Normalmente não estamos. Às vezes temos a sensação de que é a vida que escolhe por nós e não nós que escolhemos a vida. Já me aconteceu algumas vezes ter mudado de vida por circunstâncias que não derivaram do meu impulso. Podem ter derivado da minha aceitação, mas não da minha opção. Quando fui para o governo, por exemplo, ou quando passei a ter estas funções no banco. Não era algo que pudesse procurar.

 

Foi uma surpresa quando o convidaram para este cargo?
Absoluta. Recordo-me que foi ao final da manhã, mas não me recordo do dia. Fiquei espantado... Foi muito simples: não pedi períodos de reflexão, disse apenas isto: “Confio em quem confia em mim”. Se as pessoas que tiveram maior responsabilidade na construção desta instituição, e que são as mais habilitadas a decidir o que é melhor para o futuro da instituição, consideram que eu protagonizo essa solução, confio em quem confia em mim.

 

Não se interrogou por que é que foi o escolhido?

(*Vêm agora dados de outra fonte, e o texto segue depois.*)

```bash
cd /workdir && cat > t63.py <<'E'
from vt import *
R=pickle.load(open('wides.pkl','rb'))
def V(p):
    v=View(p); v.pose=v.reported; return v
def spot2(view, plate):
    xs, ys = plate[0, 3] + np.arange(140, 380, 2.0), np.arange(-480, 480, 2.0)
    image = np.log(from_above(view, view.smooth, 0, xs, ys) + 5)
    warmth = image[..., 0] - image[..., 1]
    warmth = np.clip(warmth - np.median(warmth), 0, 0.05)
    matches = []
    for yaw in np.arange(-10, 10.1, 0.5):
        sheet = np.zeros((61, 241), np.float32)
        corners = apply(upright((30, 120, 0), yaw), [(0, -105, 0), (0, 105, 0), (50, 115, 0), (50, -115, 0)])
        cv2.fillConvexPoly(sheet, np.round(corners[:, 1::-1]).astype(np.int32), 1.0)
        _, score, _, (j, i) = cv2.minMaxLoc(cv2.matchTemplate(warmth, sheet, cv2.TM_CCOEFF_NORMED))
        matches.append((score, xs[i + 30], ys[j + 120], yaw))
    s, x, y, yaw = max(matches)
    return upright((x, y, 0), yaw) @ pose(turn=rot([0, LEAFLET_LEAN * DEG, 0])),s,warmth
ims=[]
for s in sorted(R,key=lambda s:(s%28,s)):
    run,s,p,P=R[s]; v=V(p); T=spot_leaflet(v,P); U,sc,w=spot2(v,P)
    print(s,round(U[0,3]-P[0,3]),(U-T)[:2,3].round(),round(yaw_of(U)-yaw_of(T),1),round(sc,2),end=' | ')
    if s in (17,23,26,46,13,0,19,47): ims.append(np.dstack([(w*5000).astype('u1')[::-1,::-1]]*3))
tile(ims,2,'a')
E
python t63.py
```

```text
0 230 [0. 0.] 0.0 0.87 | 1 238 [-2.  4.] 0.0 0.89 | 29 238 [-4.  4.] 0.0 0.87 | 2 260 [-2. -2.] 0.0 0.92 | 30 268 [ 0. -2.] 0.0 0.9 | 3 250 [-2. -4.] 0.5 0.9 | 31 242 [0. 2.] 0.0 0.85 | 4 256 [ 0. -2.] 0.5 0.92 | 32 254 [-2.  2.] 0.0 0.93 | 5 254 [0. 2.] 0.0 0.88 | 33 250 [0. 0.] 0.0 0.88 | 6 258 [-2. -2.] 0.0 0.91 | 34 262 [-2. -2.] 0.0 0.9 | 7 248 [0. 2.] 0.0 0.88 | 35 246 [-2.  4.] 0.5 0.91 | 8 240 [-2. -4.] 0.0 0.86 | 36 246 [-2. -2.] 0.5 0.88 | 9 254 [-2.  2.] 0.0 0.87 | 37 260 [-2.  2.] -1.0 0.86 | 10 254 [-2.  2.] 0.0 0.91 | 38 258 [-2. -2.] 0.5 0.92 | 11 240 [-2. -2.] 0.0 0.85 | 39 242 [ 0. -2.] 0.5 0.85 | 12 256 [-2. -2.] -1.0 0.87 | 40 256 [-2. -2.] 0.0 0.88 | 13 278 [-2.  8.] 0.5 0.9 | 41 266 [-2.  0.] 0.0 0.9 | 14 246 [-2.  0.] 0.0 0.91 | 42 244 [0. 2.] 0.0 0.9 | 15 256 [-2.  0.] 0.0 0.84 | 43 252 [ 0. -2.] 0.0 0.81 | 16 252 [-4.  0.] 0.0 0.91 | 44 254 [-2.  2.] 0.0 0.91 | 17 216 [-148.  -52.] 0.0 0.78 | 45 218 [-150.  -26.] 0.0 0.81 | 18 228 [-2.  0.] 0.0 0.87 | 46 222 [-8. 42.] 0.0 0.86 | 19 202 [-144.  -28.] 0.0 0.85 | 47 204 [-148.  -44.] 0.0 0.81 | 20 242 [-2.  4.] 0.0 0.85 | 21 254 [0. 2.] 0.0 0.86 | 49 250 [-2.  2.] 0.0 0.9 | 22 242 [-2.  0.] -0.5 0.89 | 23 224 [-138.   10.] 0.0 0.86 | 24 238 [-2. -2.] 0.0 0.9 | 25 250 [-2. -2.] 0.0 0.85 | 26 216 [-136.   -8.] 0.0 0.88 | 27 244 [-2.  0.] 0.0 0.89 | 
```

Não. Isso implicaria fazer um juízo comparativo com outros que poderiam ter sido escolhidos.

 

Por que é que não queria fazer esse juízo comparativo? Por ser infrutífero? De qualquer modo, tinha sido o escolhido.

Muitas vezes as coisas são mais simples do que possam parecer. Tal como me foram apresentadas, sei que isto não resultou de uma reflexão de véspera. Embora tenha sido uma surpresa, a única forma de merecer essa confiança era dizer que acreditava nela.

 

Isso ao mesmo tempo dá-lhe segurança para o exercício diário das suas funções.

Há cargos que não podem ser exercidos por pessoas inseguras. Não tenho a pretensão de decidir tudo bem, mas tenho a pretensão, firme e segura, de decidir sempre que tiver que decidir, e decidir com toda a liberdade e confiança. Será dificil acertar sempre, mas isso não me inibe de decidir.

 

Gosta desse exercício da decisão? A sua voz ganhou uma tonalidade diferente agora que falou disso.

Gerir é sobretudo decidir, é fixar uma missão, definir os meios e decidir os momentos. E fazê-lo com toda a confiança e esperança. Uma das regras instituídas nesta casa é que só o melhor é suficiente, e não admite medidas e comparações com outra coisa que não seja melhor. Medirmo-nos e superarmo-nos é uma forma de respeito para com aqueles a quem servimos.

 

Pode dizer quem foi o seu interlocutor, quem foi a pessoa que o convidou?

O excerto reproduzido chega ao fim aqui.